This place was not Earth, nor did it abide by a particular set of rules, as well he could tell. That suited him fine. The Black Man was content to stir his trouble wherever trouble could be heard and spoken of, where there were ears to listen - and, of course, mouths to scream. She came flying out of the alley like a horse out of the shoot, trumpery trash and slatternly. It was not her state of ill-dress, perhaps, that one might have noticed, no. It was her eyes: eyes that were wide, that had perhaps witnessed a sight so terrifying that they might never quite close shut again, that might stare at a night sky and look not at the stars, but the great yawning blackness between each of them, forever forced to stare at some dimension the rest of the world may never know. And in the used-up harlot's wake was nothing but a laugh of some dired amusement, sardonic and complete. This was the way the world worked. This was how the world ended. Not with a bang, but with a whimper.
The French devil is a vision in blue silk, black trim. The gown is fit to flatter, cut across a shoulder, slit along a leg to the point of scandal. To accompany such exquisite ensemble are the jewels she sports, regal splendor, adding glitter piecemeal to pale skin: teardrop diamond, freshwater pearl. She moves without fear, but her feet are quick. We arrive just in time for Act One, the lone, lost woman, overdressed in unfamiliar settings. It is a game she plays with them, every time different, every time enjoyable. This is one of her favorite pastimes, aside from the eternal torment of one small sibling. The twostep with Gideon is becoming somewhat tiresome, and tonight, she seeks new blood, and alone. Gideon, he falls, he rises... Kestrel would have him fall further before lifting him, as mental assaults are always so much more severe. She is still wrapped by the sweet memory of their last rendezvous, when he, finally broken, began to plea. Yet, he does not wonder, he does not ask, why she has come, only assumes the worst. And yet, the worst is sure to come. She does not wear these thoughts upon her powdered face, done up in rogue so as to avoid suspicion. She keeps her expression borderline bewildered. When the rabble appears, that border crumbles. Seconds of silent debate. Does she take this laughing, lost one? Her nose turns north. Clearly, Kestrel is used to finer things.

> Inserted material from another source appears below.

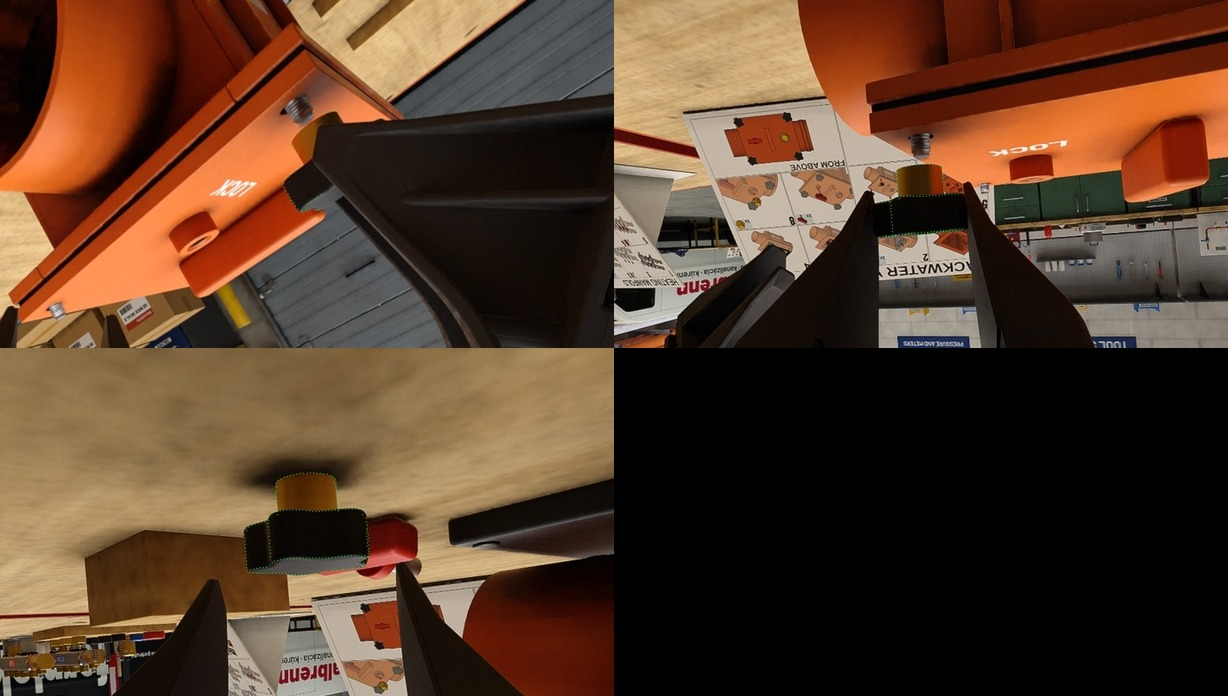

The whore gibbers of madness and sharp malevolence, of something one cannot pin down or perhaps even properly make words about. It does not matter. The assailant of this act, simple in it's execution, strode from the alley, making the decision for her.
I want you to imagine just what the edge of reason must look like. Is it a cliff's edge, overlooking swirling clouds of endless despair? Is it, perhaps, a line, an angle, a geometry that does not equate to anything the human mind knows? Or is it simply that very space the prostitute's eyes would alway seek, that black darkness between the stars that the feeble human mind has forgot of? Is that madness, a memory that time and evolution has blotted out, only remembered in nightmares and basic bestial instinct? Imagine it: imagine staring madness in it's depthless, cruel black eyes, eyes that endlessly laugh and smile, filled with cruel malignancy, the sort that creeps and crawls, squamous and slippery. The Black Man, for all his terrible, maddening beauty, has these eyes. In them lurks something no man can comprehend anymore - for the human mind limits itself and would not tolerate such things. Minds give way to fraying, spraying, bleating hysteria in the face of such madness, staring at that crawling chaos. Out of place, out of time, out of escape routes: the man seemed like something peeled off a pyramid's wall, with skin as burnt as caramel, hair as black as the ocean's depths, horribly beautiful - perhaps horrible because he was beautiful.
Perhaps beautiful because he was horrible.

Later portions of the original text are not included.